等之后完成任务多了或者陪伴值累积多了,就可以解锁更高级的方子。
那就是一些失传已久的,比较珍贵的了。
……
就是天知道得猴年马月。
现在她还欠着系统的钱呢。
之前好不容易还清了,买个成年果树,买个药膳方子,还有检查身体,杂七杂八的,又财政赤字了。
还是系统的锅!
要不是它不给任务,她咋可能困难成这样,她也想把窟窿补上啊,单靠每日签到,得等到啥时候去!
一点不觉得自己超前消费不好,绝不内耗,就怪系统。
黎安安——拥有强大的心态以及不好的习惯。
【过几天会有个任务,希望到时候宿主你可以欣然接受。】
“……”
“你说这话,我怎么有一种不好的预感呢?”
“你不会给我搞一个特别难特别难的任务吧?”
“还有,为啥不能现在发布呢?一定要过几天吗?”
【无可奉告。】
……
咱说啥时候系统能有个实体呢,她花钱给它兑一个行不,想捶它两下!
天气进入六月下旬,盛夏正式拉开帷幕,大家都换上了清凉的衣服。
家里最开心的就是丫丫了,整天跟个小蝴蝶似的,穿着她那小裙子飞来飞去。
看得出来很喜欢了。
而小石头就不是很喜欢夏天了,睡觉起来往往就一脑门汗,原本已经开始的学走路计划,也因为嫌热戛然而止了。
只能说,又聪明又懒的,也不知道大了之后能勤快点儿不。
这天黎安安戴个小草帽,又在菜园子里拔草。
天气好雨水足,菜长得快,草也长得快,有的草还开着小黄花,看着又可爱又可恨的。
张荷花看到,也过来跟她一起,顺便聊聊家属院里的八卦。
黎安安得承认,她真不算是外向的人,如果不是有什么社交的必要,她就愿意在自己的一亩三分地待着。
像一个慢吞吞的蜗牛一样,过着自己的慢生活。
两耳不闻窗外事,一心种地做饭养孩子。
现在连回村都是因为买鸡啥的,话说,她们村的成年鸡但凡能卖的都快被她一网打尽了。
也算是另一种形式上的吃鸡小能手了。
当然,如果有必须“出壳”的时候,也可以,她还不至于社恐,就是比较宅。
所以家属院里的八卦往往都还是“自认人缘不咋好”的荷花姐跟她说的呢。
就像此刻。
张荷花一边拔草,一边和她说:“你知道吗,孙营长他妹妹来了。

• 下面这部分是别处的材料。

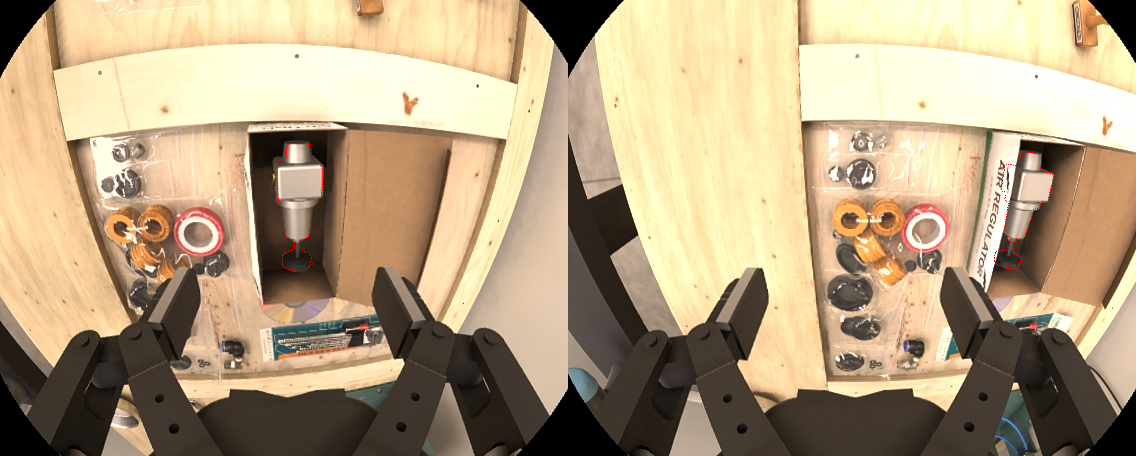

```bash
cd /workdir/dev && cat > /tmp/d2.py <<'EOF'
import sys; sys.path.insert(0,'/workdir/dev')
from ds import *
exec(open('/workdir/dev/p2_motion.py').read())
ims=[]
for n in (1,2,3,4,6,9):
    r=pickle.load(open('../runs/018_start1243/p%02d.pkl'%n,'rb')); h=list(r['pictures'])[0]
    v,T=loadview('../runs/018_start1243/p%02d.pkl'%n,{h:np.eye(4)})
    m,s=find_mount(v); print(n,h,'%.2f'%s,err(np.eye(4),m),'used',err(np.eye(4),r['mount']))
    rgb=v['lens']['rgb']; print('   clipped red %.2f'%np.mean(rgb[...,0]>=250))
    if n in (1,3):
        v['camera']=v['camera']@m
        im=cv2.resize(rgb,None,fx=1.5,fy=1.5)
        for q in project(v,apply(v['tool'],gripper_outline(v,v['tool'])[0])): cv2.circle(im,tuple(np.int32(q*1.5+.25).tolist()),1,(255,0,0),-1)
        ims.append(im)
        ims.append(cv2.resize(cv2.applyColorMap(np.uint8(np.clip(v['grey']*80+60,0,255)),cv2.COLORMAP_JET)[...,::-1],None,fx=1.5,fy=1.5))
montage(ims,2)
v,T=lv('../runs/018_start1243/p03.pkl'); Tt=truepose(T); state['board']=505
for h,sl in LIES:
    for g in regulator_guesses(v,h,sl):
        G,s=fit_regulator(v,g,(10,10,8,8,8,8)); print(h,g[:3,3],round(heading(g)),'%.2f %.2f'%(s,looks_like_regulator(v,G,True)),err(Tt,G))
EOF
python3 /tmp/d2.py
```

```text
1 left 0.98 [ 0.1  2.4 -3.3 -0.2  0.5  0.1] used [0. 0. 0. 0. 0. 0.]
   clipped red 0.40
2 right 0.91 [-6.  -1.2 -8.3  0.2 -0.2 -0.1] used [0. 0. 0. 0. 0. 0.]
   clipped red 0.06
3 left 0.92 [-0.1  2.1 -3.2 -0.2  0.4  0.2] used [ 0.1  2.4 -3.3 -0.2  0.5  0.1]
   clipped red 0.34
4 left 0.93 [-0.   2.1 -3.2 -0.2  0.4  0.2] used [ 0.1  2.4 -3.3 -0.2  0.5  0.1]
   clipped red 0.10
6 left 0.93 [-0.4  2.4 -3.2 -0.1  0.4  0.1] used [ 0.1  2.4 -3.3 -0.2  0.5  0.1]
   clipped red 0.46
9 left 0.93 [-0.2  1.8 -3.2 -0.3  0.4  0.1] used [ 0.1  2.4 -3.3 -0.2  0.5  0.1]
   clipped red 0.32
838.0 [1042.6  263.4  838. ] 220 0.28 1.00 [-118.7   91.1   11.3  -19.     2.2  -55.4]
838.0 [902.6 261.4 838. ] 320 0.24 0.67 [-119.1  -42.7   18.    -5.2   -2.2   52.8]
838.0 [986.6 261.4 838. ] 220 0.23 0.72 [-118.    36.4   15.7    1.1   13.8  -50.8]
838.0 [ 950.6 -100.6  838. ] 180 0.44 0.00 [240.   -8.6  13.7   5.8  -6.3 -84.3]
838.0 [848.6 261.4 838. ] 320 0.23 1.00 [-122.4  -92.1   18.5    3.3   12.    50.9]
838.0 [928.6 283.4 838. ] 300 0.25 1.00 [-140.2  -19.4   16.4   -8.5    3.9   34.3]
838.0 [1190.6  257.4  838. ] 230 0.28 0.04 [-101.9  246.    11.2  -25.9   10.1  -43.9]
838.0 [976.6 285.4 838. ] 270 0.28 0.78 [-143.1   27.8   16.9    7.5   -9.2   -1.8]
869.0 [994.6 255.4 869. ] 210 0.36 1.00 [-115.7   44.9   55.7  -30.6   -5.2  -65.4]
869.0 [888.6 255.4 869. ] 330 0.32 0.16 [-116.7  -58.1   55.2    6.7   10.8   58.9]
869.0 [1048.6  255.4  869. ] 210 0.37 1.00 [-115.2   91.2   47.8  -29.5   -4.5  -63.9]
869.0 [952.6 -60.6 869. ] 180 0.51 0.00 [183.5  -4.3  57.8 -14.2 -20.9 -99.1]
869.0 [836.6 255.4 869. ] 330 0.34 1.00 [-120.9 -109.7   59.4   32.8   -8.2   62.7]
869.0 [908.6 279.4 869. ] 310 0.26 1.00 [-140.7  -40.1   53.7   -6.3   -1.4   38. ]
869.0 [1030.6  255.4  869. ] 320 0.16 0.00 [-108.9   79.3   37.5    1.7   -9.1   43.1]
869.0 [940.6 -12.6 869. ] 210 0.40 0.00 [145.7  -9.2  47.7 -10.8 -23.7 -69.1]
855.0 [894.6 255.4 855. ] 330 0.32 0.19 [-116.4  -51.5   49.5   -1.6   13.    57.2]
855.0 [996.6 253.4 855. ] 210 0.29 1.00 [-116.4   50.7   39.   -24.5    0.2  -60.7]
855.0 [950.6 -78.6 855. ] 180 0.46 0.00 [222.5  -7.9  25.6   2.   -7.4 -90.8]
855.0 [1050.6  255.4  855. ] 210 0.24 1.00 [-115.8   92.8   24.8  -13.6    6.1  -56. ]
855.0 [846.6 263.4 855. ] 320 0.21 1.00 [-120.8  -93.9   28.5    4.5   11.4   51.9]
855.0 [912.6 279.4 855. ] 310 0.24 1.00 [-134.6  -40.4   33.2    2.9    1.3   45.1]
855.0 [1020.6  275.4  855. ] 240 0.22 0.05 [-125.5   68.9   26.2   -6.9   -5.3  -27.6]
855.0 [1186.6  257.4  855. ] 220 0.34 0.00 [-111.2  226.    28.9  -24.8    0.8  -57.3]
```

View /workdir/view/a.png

”
“哪个孙营长,谁是孙营长?”单说一个姓,她是真和人对不上号。
张荷花微微叹了口气,“你能不能也出去认识认识人,动弹动弹,十七八的年轻人,怎么跟七八十似的呢。就我们老周他们团的那个,长得像猴子的那个。”
奥,你这么说她不就知道了。
这人长得尖嘴猴腮的,这么说不是因为黎安安以貌取人,主要是她觉得他太“上进”了,眼神儿里都透着呢,一看就能看出来。
用袁团长的话说,比她还“浅”。